Holy Week is a good time to reflect on Scripture. CNS photo/Karen Callaway, Catolico

Living out our Domestic Church at Easter

By  John B. Kostoff and Patricia Dal Ben, Catholic Register Special
  • April 10, 2020

In many ways, the COVID-19 pandemic can be seen as a test of our commitment to answer our call as Catholics to express our faith beyond the bricks and mortar church building and organized gatherings. 

So how do we celebrate this holy season without the gift of Church? What are you doing on Easter Sunday to mark this most holy moment in our faith tradition and in the days leading up to Easter? 

Our book, One Home at a Time, outlines ways that our Domestic Church should celebrate throughout the year. Regardless of societal challenges but also in light of these trying times, we are called to live out our baptismal call in our homes and in our community.  

It is interesting to note that with the closing of many of our churches, and the limiting of our gatherings, many parishes have been scrambling to shore up our Domestic Church, which throughout the centuries has functioned in all sorts of challenging times. Now we need to take up our cross and find our way to Easter together. 

Here are some suggestions for your Domestic Church during the joyous days of Easter:

  • Start the day off with morning prayer and end the day with evening prayer as a family. Make Liturgy of the Hours a part of your home activity. Daily Mass is also available on the Internet and on television.
    There is no reason you can’t take advantage of this and participate in these new liturgical formats of proclamation and celebration.

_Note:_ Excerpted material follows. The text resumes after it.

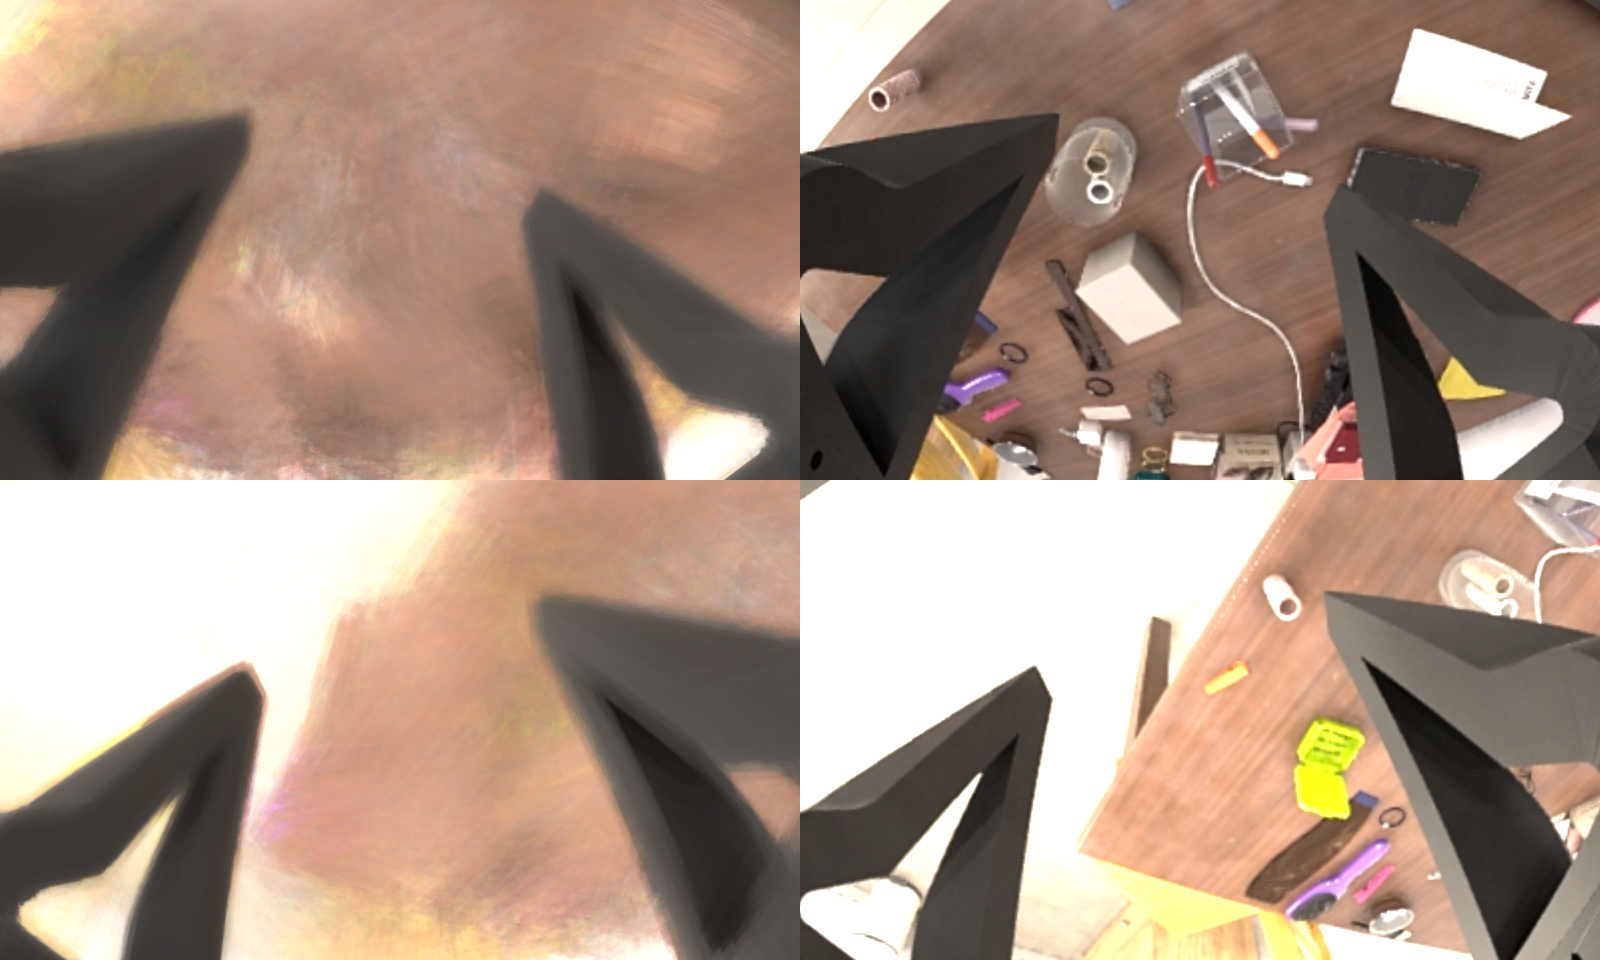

Salt + Light provides a number of programs worth watching as a family and there are several Internet sources for the Catholic community. 
  • Open the Bible and read Scripture. Reflect on the Holy Week readings that take you from Holy Thursday to Easter:
    Holy Thursday: 1 Corinthians 11:23-26 and John 13:1-15
    Good Friday: Isaiah 52:13-53:12 and John 18:1-19:42
    Easter Vigil and Easter Sunday: Isaiah 55:1-11, Romans 6:3-11, Matthew 28:1-10, Colossians 3:1-4, John 20:1-18, Luke 24:13-35.
  • Pope Francis has reminded us that we should confess our sins in prayer and recite the Act of Contrition until such time as the Sacrament of Penance is available. Provide quiet time for you and your family to enter into a prayerful reconciliation period.
  • Recite the rosary as a meditative prayer for one, or for the family to gather and pray. Your Domestic Church might join the many online forums that are participating in perpetual rosaries.
  • Colour eggs using food dye and make it an activity for the young and the old, reinforcing those traditional ways Easter has been celebrated.
  • If we have learned anything during the pandemic, it is the need for interconnectedness, so keep in touch with family, and reach out to neighbours who might be anxious or lonely. See if you can assist them by buying food, taking out the garbage, collecting their mail.  
  • Give blood. The need for blood hasn’t stopped. Canadian Blood Services arranges appointments and is ensuring social distancing procedures and safety precautions. 
  • Visit the web pages of your diocese and parish for news and updates on resources and supports, as well as Catholic media and websites.
  • Write Easter cards or e-notes for people, and remember to thank service providers.
  • For families, have children help prepare a meal and make extra for someone who might appreciate a homemade meal.  
  • Mark your home with a red sash on Good Friday and a white sash on Easter. The liturgical colours change in our Church so why not in our homes.
  • Set aside a special candle that will be used for your prayer gatherings. Offer it up as the paschal candle, united with our One, Holy, Catholic and Apostolic Church. 

While this is not an exhaustive list of activities for your Domestic Church, remember that throughout the season of Easter we are called to live out what we celebrate in our parishes on Sunday. With our churches closed, one might feel alone and isolated, but our global community has experienced hardship before. Perhaps not to this magnitude some might say, but we have to believe that our faith will lead us through. 

It is normal to feel uncertain and worried. This most certainly is not the way we have typically spent the most holy time of the year, but this unique time gives us the opportunity to pause and think about what it means to be Catholic in our homes and beyond.

(Kostoff and Dal Ben are the authors of One Home at a Time: Realizing and Living out Our Domestic Church published by Novalis.)